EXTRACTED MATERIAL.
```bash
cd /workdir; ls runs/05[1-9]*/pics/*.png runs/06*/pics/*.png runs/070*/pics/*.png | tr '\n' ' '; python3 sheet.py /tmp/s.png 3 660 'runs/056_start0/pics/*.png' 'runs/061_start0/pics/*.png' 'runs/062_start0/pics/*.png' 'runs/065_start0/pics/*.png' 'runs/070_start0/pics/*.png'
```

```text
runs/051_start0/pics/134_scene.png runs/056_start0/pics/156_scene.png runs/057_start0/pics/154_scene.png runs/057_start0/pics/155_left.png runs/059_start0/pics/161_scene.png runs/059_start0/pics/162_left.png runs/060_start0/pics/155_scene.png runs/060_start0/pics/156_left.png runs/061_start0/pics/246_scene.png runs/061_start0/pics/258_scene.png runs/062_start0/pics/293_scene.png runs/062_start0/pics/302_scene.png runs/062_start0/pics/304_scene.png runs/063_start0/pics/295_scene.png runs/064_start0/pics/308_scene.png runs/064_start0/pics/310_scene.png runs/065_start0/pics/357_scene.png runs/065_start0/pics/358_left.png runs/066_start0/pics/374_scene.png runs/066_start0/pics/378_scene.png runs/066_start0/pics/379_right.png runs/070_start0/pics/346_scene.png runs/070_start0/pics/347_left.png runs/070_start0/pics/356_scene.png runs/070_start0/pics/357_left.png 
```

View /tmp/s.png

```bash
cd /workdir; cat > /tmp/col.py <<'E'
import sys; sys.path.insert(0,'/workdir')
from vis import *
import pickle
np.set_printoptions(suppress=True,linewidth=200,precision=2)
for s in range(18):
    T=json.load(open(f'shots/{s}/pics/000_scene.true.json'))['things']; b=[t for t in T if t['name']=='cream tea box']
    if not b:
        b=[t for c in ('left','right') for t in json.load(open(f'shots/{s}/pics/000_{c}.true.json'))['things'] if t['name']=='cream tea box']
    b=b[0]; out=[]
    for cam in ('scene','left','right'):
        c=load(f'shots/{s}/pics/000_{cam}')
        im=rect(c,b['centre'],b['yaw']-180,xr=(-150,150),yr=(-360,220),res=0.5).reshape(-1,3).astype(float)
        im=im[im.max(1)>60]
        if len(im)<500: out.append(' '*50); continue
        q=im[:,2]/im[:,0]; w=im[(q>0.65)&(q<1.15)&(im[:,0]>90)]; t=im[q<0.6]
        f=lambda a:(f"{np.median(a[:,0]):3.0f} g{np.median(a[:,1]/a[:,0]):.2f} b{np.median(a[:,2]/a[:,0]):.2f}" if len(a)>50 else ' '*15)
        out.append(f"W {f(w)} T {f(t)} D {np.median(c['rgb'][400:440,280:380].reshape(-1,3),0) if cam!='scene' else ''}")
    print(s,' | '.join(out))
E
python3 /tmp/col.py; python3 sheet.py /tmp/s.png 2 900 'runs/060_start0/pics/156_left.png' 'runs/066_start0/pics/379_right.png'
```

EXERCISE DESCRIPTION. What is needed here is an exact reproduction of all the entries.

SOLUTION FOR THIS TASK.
```bash
cd /workdir; ls runs/05[1-9]*/pics/*.png runs/06*/pics/*.png runs/070*/pics/*.png | tr '\n' ' '; python3 sheet.py /tmp/s.png 3 660 'runs/056_start0/pics/*.png' 'runs/061_start0/pics/*.png' 'runs/062_start0/pics/*.png' 'runs/065_start0/pics/*.png' 'runs/070_start0/pics/*.png'
```

```text
runs/051_start0/pics/134_scene.png runs/056_start0/pics/156_scene.png runs/057_start0/pics/154_scene.png runs/057_start0/pics/155_left.png runs/059_start0/pics/161_scene.png runs/059_start0/pics/162_left.png runs/060_start0/pics/155_scene.png runs/060_start0/pics/156_left.png runs/061_start0/pics/246_scene.png runs/061_start0/pics/258_scene.png runs/062_start0/pics/293_scene.png runs/062_start0/pics/302_scene.png runs/062_start0/pics/304_scene.png runs/063_start0/pics/295_scene.png runs/064_start0/pics/308_scene.png runs/064_start0/pics/310_scene.png runs/065_start0/pics/357_scene.png runs/065_start0/pics/358_left.png runs/066_start0/pics/374_scene.png runs/066_start0/pics/378_scene.png runs/066_start0/pics/379_right.png runs/070_start0/pics/346_scene.png runs/070_start0/pics/347_left.png runs/070_start0/pics/356_scene.png runs/070_start0/pics/357_left.png 
```

View /tmp/s.png

```bash
cd /workdir; cat > /tmp/col.py <<'E'
import sys; sys.path.insert(0,'/workdir')
from vis import *
import pickle
np.set_printoptions(suppress=True,linewidth=200,precision=2)
for s in range(18):
    T=json.load(open(f'shots/{s}/pics/000_scene.true.json'))['things']; b=[t for t in T if t['name']=='cream tea box']
    if not b:
        b=[t for c in ('left','right') for t in json.load(open(f'shots/{s}/pics/000_{c}.true.json'))['things'] if t['name']=='cream tea box']
    b=b[0]; out=[]
    for cam in ('scene','left','right'):
        c=load(f'shots/{s}/pics/000_{cam}')
        im=rect(c,b['centre'],b['yaw']-180,xr=(-150,150),yr=(-360,220),res=0.5).reshape(-1,3).astype(float)
        im=im[im.max(1)>60]
        if len(im)<500: out.append(' '*50); continue
        q=im[:,2]/im[:,0]; w=im[(q>0.65)&(q<1.15)&(im[:,0]>90)]; t=im[q<0.6]
        f=lambda a:(f"{np.median(a[:,0]):3.0f} g{np.median(a[:,1]/a[:,0]):.2f} b{np.median(a[:,2]/a[:,0]):.2f}" if len(a)>50 else ' '*15)
        out.append(f"W {f(w)} T {f(t)} D {np.median(c['rgb'][400:440,280:380].reshape(-1,3),0) if cam!='scene' else ''}")
    print(s,' | '.join(out))
E
python3 /tmp/col.py; python3 sheet.py /tmp/s.png 2 900 'runs/060_start0/pics/156_left.png' 'runs/066_start0/pics/379_right.png'
```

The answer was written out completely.